The rain tasted like iron filings tonight, clinging to my tongue with a familiar bitterness. Byzantium always smelled of oil and polished brass – the scent of industry and control. But the rain…the rain carried something older, something that clung to your bones. My father used to say it was the residue of forgotten rituals, weeping for what we'd become. I didn't understand then. Now, at eighteen, I understood too much about how empires are built on lies and maintained with fear.
My name is Arthur. And I operate in the shadows of this city. A Shadow Broker – a discreet information gatherer. It's not heroic work; it's survival. You learn to listen more than you speak, to observe more than you act. The price for visibility in Byzantium is always too high.
I watched from the eaves of The Clockwork Heron Inn as Lord Valerius stumbled out, his face a roadmap of bad decisions and cheap wine. He was one of Theron's cogs – a man who'd traded his integrity for a place within the King's machine. My father had been like that once - a Master Artificer in the Royal Guild, designing intricate automatons for the military. Until he questioned the cost.
The accusation against him was simple: heresy. A convenient label to silence dissent. I remember the day they took him – the whirring of the Clockwork Guard's servos, the blank faces of the citizens who averted their eyes. Ten years spent learning how to disappear, how to read a room, how to anticipate betrayal.
My strength isn't in brute force; it's in analysis. I see the micro-expressions that betray fear, the subtle shifts in posture that reveal hidden agendas. People are predictable when you understand their motivations – and most of them boil down to power or survival. That understanding has kept me alive.
Valerius slurred something about "the Whisperwood Weaver." The words were a discordant note in the city's carefully orchestrated symphony of order. Whisperwood Weavers – those who draw power from the ancient forest bordering Byzantium, manipulating shadows and illusions. They're branded heretics, hunted down by Theron's Guard, their knowledge dissected for its potential use.
I'd heard whispers before, dismissed as folklore by the elite. My father… he'd spoken of them too, in hushed tones, hinting at a power that defied Byzantium's rigid laws of mechanics and causality. He never said he knew one, but I suspected he did. The secrets he carried were buried deep.
A hand clamped on my shoulder. "Lost in thought, Arthur?" It was Silas, the innkeeper's son – younger than me, but with a quiet resilience that belied his age. He's one of the few who know my real name and history. A necessary risk.

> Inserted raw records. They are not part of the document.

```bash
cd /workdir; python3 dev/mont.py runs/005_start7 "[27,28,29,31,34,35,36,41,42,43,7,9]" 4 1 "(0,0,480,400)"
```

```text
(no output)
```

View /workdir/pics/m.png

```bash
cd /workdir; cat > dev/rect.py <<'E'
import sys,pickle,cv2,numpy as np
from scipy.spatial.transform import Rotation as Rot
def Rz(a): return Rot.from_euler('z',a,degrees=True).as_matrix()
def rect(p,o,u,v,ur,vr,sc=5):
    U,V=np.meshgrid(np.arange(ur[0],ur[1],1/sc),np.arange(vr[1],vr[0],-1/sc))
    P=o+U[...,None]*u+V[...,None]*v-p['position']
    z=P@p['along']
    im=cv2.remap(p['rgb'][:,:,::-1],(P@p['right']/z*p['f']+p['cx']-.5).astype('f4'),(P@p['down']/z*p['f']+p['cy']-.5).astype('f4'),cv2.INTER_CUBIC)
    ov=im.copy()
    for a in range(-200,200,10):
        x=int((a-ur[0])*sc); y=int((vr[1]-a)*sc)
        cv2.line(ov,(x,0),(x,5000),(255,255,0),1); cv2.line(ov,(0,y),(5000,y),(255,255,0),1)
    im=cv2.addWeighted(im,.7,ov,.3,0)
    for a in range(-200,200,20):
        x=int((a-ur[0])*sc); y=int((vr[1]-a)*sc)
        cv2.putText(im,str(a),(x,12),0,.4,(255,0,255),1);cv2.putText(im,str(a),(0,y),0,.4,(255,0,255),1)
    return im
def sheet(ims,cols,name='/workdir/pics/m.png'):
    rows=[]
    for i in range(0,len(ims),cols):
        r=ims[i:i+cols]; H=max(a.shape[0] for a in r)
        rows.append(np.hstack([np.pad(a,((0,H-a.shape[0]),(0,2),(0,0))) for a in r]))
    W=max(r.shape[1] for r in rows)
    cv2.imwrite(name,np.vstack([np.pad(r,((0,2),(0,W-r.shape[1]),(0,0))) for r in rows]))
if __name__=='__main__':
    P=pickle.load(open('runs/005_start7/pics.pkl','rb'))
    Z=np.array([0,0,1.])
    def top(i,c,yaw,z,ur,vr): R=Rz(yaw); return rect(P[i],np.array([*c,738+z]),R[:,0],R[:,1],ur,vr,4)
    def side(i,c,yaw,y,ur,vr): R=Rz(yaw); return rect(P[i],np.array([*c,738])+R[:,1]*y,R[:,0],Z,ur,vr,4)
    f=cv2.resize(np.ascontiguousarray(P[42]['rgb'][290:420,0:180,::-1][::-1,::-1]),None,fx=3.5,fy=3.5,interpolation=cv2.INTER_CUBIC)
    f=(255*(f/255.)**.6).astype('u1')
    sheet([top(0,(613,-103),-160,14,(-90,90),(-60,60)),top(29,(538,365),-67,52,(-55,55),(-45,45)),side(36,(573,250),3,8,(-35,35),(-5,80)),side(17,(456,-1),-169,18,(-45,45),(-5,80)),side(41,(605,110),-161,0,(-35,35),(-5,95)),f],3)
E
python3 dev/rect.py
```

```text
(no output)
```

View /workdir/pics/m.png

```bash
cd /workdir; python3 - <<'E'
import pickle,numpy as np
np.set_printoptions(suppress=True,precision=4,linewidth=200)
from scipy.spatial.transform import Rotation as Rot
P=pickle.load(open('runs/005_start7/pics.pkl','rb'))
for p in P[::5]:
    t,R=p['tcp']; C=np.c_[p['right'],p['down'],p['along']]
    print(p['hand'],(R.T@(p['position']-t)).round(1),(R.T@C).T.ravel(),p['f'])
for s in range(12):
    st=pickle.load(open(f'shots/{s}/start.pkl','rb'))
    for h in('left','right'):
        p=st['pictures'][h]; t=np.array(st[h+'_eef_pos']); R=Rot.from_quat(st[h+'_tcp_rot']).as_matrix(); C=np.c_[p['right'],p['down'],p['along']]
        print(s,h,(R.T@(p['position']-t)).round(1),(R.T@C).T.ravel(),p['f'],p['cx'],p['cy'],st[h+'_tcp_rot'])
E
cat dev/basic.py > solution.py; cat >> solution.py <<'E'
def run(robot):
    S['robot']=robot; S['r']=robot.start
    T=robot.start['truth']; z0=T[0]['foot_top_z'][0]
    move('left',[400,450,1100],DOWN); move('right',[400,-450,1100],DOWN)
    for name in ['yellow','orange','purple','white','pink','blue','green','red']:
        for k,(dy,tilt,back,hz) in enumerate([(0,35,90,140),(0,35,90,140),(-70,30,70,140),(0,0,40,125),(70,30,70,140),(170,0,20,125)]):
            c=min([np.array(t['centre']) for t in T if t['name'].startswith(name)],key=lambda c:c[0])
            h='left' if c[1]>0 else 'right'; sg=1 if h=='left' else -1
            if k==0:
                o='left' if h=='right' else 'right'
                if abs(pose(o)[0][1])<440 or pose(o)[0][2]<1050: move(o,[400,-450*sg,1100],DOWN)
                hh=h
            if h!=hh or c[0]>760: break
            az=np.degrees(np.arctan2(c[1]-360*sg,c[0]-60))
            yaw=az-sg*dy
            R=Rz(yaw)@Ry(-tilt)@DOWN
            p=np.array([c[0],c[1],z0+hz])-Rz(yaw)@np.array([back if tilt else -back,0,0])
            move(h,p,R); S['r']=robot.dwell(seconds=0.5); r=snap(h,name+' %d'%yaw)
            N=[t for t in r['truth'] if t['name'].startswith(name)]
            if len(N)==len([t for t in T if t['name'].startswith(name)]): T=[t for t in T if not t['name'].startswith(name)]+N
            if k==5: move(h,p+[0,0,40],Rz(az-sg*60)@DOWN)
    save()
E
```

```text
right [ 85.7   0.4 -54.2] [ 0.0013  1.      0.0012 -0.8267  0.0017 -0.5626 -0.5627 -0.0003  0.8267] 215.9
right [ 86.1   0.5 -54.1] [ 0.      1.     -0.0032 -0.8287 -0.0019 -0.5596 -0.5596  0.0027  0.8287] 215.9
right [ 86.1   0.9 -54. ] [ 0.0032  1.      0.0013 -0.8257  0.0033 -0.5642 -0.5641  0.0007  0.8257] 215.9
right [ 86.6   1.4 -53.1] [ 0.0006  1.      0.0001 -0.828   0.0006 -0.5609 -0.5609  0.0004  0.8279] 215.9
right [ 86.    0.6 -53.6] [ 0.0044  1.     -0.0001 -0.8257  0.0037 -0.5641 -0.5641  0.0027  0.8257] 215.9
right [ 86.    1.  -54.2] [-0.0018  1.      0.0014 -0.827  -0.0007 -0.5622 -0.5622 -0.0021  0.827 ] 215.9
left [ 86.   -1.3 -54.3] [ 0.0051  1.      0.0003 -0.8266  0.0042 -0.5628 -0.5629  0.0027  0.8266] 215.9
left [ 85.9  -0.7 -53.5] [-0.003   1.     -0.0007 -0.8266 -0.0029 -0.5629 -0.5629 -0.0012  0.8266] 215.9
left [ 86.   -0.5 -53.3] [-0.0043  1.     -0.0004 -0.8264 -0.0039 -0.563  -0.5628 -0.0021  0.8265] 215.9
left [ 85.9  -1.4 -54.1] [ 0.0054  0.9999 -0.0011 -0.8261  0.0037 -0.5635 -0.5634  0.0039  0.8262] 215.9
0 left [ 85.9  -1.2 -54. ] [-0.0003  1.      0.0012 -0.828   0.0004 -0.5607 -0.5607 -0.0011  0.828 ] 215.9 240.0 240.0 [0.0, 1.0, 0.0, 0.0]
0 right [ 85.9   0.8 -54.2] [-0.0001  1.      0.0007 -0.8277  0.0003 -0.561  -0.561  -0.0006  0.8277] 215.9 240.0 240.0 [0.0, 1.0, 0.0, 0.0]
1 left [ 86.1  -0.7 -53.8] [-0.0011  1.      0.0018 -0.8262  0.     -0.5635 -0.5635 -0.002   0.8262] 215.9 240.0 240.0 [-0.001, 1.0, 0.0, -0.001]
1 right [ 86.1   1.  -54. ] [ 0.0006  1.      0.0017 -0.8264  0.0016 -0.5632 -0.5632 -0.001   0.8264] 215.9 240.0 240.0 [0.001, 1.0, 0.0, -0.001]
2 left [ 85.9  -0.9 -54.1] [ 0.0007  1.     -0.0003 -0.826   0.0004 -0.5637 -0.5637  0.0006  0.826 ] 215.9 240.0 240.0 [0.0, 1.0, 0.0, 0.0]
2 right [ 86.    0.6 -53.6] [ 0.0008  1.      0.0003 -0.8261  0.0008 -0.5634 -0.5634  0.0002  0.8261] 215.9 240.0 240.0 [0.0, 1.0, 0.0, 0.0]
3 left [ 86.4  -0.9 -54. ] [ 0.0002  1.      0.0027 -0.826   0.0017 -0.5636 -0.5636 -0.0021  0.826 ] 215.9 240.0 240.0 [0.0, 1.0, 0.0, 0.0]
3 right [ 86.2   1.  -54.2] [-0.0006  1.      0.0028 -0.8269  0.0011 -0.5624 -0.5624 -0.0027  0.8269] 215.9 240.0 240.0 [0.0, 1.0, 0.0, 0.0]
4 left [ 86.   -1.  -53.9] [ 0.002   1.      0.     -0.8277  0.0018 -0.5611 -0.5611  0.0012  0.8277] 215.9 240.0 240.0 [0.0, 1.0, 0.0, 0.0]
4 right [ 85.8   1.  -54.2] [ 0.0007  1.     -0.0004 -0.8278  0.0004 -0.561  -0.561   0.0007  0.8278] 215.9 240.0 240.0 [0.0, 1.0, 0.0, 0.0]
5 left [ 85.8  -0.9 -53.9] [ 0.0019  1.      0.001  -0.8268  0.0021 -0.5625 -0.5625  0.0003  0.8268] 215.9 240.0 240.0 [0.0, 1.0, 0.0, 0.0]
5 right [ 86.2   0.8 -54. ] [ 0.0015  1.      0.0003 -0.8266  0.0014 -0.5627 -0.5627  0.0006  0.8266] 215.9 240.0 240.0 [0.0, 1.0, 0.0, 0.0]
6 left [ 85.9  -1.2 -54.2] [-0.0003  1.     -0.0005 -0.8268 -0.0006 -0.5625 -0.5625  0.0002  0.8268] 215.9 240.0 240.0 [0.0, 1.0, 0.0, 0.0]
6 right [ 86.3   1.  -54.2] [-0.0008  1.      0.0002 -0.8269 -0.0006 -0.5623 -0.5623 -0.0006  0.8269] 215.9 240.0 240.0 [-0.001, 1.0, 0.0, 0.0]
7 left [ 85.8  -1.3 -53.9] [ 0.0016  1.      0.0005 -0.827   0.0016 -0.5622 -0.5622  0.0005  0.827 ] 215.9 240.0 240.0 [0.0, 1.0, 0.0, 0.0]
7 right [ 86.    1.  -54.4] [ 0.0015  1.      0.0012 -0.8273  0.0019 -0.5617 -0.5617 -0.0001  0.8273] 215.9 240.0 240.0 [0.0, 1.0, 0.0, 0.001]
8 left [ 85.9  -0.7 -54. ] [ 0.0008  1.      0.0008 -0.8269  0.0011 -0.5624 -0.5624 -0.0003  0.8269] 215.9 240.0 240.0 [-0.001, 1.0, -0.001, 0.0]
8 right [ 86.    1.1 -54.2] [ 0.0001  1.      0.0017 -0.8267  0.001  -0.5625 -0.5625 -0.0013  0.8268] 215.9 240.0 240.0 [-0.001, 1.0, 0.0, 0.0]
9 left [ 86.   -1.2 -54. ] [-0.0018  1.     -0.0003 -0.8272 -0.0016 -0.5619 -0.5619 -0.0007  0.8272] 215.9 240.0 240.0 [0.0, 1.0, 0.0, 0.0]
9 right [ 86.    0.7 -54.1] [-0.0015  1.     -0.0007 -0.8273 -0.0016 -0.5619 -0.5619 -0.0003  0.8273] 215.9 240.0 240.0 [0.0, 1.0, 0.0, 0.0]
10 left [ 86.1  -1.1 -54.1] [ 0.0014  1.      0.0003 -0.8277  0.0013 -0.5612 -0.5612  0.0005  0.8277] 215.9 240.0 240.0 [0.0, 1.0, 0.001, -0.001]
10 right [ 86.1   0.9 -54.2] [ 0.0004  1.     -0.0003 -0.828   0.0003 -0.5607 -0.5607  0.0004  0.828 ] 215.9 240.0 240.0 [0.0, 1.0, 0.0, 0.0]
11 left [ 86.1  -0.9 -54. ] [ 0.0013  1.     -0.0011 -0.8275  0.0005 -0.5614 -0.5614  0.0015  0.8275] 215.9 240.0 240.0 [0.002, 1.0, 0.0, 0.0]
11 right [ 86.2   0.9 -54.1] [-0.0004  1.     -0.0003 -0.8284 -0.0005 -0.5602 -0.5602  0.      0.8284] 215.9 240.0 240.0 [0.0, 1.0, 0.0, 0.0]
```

"Just observing," I replied, keeping my voice flat. "Lord Valerius seems… compromised."
Silas followed Valerius's unsteady progress towards a carriage powered by intricate steam engines. "He's been like that since the King returned from the Obsidian Peaks." He lowered his voice, almost imperceptible. "They say he brought something back with him... something that resonates with an unsettling frequency."
Something unsettling. That phrase resonated within me, echoing my father's warnings. I knew then that observation wasn't enough. The shadows were deepening, and I was being drawn into a game far more dangerous than I could have imagined.